The integration layer. It connects Core models to the filesystem:

  • Package loading — reads package directories or zip archives, resolving manifests, approval records, and signature records
  • Path-traversal protection — rejects paths containing .., absolute paths, or backslash separators
  • Schema validation — validates manifest and record JSON against the v0.1 schemas
  • Integrity verification — checks that every referenced artifact exists, matches the declared size, and has the correct SHA-256 digest

The user-facing layer. It exposes three commands:

  • codeteam verify — run the full verification pipeline and report results
  • codeteam approve — add a signed approval attestation to a package
  • codeteam sign — apply a final signature to seal a package

All commands support --json for structured machine-readable output. Exit codes map directly to the status codes defined in Core.

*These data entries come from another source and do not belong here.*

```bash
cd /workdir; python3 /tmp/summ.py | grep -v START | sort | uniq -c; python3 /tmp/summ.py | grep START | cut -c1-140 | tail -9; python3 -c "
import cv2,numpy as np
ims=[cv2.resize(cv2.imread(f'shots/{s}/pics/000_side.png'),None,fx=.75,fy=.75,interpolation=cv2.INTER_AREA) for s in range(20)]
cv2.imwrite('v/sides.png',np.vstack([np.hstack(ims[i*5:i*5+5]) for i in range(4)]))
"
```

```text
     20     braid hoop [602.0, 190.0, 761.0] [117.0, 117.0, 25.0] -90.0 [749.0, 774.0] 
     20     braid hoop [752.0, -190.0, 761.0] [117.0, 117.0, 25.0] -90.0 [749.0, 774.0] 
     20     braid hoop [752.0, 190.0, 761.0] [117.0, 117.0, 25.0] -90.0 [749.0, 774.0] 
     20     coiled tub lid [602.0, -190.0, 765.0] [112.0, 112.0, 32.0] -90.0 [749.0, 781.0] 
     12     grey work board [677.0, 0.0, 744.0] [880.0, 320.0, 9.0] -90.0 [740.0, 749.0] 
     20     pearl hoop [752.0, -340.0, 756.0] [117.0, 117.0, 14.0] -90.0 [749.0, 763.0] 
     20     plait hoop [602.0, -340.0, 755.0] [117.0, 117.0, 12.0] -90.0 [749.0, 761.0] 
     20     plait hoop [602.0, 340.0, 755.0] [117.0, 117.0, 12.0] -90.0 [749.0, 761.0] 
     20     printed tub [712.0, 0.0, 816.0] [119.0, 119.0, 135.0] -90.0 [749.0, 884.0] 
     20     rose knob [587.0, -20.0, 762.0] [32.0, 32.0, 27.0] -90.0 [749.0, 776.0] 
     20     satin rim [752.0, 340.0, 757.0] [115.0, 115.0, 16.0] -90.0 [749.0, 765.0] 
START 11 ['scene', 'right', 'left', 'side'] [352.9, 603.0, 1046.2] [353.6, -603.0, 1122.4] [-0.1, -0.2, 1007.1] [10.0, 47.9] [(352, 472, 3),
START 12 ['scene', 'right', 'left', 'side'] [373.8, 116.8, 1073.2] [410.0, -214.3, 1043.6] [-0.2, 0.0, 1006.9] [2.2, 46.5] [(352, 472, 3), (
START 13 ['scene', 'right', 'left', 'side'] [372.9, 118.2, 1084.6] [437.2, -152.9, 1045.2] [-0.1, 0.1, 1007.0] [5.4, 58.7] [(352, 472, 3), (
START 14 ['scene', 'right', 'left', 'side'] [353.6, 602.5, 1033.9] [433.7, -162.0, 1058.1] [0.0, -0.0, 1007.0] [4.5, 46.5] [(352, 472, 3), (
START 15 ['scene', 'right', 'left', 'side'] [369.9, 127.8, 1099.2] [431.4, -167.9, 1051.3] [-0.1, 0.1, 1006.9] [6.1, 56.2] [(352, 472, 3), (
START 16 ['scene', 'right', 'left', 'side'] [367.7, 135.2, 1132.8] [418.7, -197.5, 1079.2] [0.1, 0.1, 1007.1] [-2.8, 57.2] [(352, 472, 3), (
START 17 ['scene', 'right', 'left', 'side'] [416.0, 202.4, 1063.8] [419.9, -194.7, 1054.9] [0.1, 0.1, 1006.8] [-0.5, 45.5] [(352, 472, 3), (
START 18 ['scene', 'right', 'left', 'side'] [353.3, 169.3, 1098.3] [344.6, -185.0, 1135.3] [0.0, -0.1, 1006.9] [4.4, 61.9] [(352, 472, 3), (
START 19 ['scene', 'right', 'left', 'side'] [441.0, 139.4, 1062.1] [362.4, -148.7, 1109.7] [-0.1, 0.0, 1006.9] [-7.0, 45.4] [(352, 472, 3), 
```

VS Code and Visual Studio extensions are thin clients. They invoke the CLI as a subprocess, parse the JSON output, and render results. Extensions never implement verification logic — that responsibility belongs entirely to CodeTeam Suite.

This design ensures that all editors produce identical verification results, because they all delegate to the same authoritative implementation.

A CodeTeam package is a directory (or zip) with this structure:

codeteam.manifest.json # required: canonical manifest
signatures/
approvals.jsonl # required: append-only approval records
signatures.jsonl # required: append-only signature records
artifacts/ # optional: referenced files
evidence/ # optional: evidence files
README.md # optional

Path rules are strict: all paths must be relative, use forward slashes, and must not contain .. segments. Absolute paths are forbidden.